Indigenous History, Systems Thinking, and Resource Sharing

Elementary and Secondary Working Group Meeting

October 15, 2022

“I want my students to feel that they’re teachers, too.”

October’s meeting kicked off with some lively peoples’ history trivia about Indigenous peoples. Working group co-facilitators Mollie Safran, Hannah Halpern, and Raphael Bonhomme created rounds of questions that would be appropriate for elementary and secondary students, as well as questions for adults. From there, the groups engaged in a problem of practice, shared by Halpern. In short, Halpern wants her third grade students to more comprehensively explain and share how disparities they learn about in class are interconnected and part of larger systems that fail to meet community needs. She’s noticed that her students zero in on one particular jarring piece of information, but wants them to more fully communicate the context. 

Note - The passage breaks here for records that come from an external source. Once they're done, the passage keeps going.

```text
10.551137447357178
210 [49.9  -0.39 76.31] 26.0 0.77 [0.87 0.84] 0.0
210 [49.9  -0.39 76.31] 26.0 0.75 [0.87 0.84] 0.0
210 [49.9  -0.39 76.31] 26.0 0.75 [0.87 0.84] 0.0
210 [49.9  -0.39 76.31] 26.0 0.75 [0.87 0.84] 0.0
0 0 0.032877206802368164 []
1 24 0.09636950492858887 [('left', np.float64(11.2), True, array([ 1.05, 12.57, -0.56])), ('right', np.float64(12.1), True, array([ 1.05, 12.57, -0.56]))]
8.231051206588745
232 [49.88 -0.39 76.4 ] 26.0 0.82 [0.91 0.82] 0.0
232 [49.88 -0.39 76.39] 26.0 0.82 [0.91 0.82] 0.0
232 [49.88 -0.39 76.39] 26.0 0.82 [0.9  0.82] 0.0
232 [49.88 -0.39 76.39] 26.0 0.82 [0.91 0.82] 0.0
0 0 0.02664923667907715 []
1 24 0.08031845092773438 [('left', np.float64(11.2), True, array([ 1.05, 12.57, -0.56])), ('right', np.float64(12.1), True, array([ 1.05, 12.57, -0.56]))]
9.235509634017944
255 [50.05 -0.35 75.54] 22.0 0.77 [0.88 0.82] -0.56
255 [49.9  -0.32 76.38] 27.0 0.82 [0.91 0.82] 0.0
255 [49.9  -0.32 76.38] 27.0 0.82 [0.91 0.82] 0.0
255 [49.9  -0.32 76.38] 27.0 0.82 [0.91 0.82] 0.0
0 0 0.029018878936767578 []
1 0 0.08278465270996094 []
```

After lunch, the groups divided into grade level bands and spent time creating curricular resources and engaging in lesson sharing about ideas and activities for teaching about Indigenous people. Safran facilitated her group in reading Keepunumuk: Weeachumun’s Thanksgiving Story. After it was agreed upon that, while this title is flawed and, at the writers’ admission, this book’s narrative construction is not meant to “vilify the Pilgrims,” this book is receiving a lot of attention and will likely be a resource educators reach for in the coming weeks. This group read, discussed/critiqued, and drafted language that communicated the tepidness they felt about the book, and how to potentially use it as a learning tool.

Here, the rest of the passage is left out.